Black men voted for Kemp at a higher rate than black women, according to exit polling, a data point that drew gasps and rebuke on social media and news commentary.

According to CNN’s exit polling, 11 percent of black men voted for Kemp; the Associated Press’s Vote Cast reported 8 percent.

Those numbers are reminiscent of the double-digit level of support that Donald Trump got among black men in the 2016 presidential election. Trump endorsed Kemp, which helped him win a runoff primary contest in July, and he traveled to Georgia to stump for Kemp two days before the Nov. 6 election.
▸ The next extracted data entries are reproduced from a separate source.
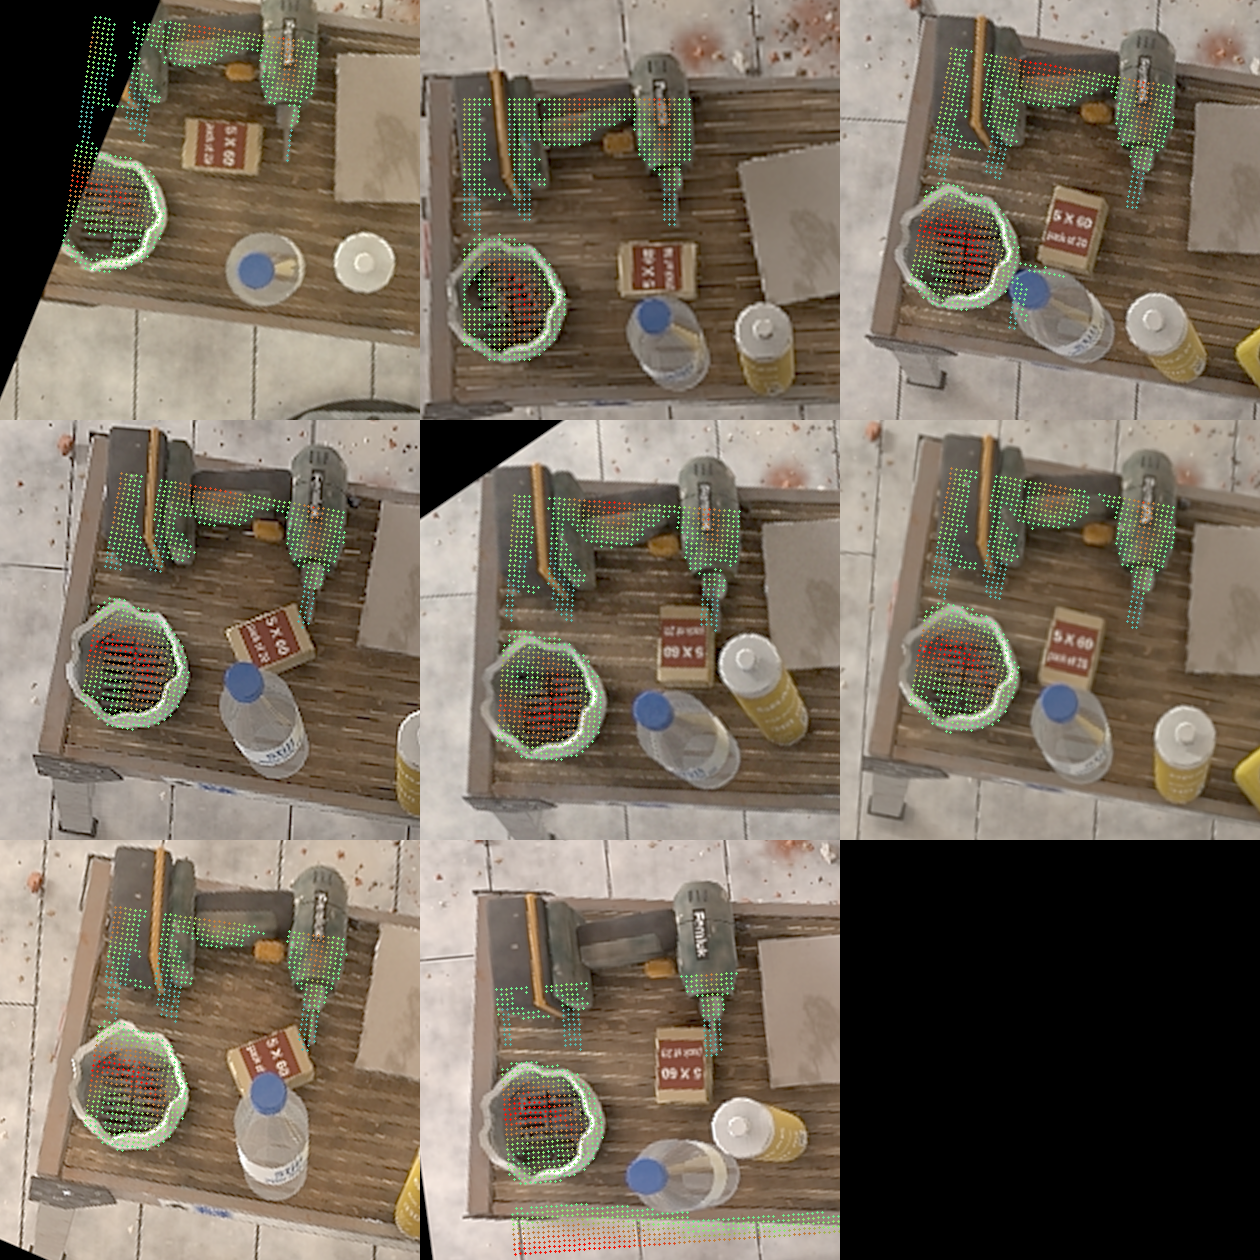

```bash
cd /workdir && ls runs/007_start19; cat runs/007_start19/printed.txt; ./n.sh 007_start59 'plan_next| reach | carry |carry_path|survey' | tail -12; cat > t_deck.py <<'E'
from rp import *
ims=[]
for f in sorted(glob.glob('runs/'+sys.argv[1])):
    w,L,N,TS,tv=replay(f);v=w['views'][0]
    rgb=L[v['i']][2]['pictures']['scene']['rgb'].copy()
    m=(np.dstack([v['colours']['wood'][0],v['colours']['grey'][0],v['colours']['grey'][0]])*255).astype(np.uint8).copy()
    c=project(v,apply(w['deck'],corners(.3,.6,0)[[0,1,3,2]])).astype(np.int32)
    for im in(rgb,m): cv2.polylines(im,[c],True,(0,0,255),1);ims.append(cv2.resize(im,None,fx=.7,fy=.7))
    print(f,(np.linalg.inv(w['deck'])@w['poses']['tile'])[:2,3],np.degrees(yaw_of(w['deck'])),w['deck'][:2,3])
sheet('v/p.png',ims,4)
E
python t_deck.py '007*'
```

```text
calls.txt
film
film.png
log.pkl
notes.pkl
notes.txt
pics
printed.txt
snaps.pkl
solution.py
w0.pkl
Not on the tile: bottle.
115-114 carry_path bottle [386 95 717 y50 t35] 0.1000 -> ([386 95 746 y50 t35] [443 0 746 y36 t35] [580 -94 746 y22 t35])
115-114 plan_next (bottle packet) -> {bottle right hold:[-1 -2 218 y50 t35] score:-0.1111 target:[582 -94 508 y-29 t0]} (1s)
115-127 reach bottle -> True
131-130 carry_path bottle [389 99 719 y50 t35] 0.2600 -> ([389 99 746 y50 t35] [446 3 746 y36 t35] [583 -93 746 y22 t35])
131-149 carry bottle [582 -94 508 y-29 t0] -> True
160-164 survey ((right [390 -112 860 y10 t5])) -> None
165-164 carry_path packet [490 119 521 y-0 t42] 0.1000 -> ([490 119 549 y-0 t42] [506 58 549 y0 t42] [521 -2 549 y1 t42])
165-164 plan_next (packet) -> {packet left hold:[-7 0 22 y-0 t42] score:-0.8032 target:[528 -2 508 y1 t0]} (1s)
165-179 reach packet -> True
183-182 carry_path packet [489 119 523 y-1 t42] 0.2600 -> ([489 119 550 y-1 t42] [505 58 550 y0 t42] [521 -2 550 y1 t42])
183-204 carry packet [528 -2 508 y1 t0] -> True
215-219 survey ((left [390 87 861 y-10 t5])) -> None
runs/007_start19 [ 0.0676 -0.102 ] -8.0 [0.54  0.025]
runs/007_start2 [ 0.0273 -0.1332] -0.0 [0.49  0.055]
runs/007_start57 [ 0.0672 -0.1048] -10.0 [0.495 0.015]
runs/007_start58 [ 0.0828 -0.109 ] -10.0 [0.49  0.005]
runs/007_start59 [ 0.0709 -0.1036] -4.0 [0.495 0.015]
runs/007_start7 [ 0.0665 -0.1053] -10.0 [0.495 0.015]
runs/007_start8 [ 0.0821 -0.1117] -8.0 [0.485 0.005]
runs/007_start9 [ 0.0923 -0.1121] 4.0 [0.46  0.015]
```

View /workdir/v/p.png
Kemp’s campaign mirrored Trump’s political themes and rhetoric. During the primary, Kemp promised to protect the Second Amendment by running a campaign ad in which he brandished a shotgun at a teenage boy who wanted to date his daughter. Another ad showed him sitting in a pickup truck that he said he’d use to personally “round up criminal illegals.” He described Abrams, who campaigned on expanding Medicaid, increasing spending on education and protecting the rights of women, immigrants and people of color, as “radical” and “extreme.”

“How can so many black men still align with a party that, now more than ever, is unified by white identity politics?” Renée Graham asked in a Boston Globe column after the election. “This Republican Party is not the party of Lincoln. This is unabashedly the party of white supremacy, migrant family separations, racist fearmongering, and Brett Kavanaugh.”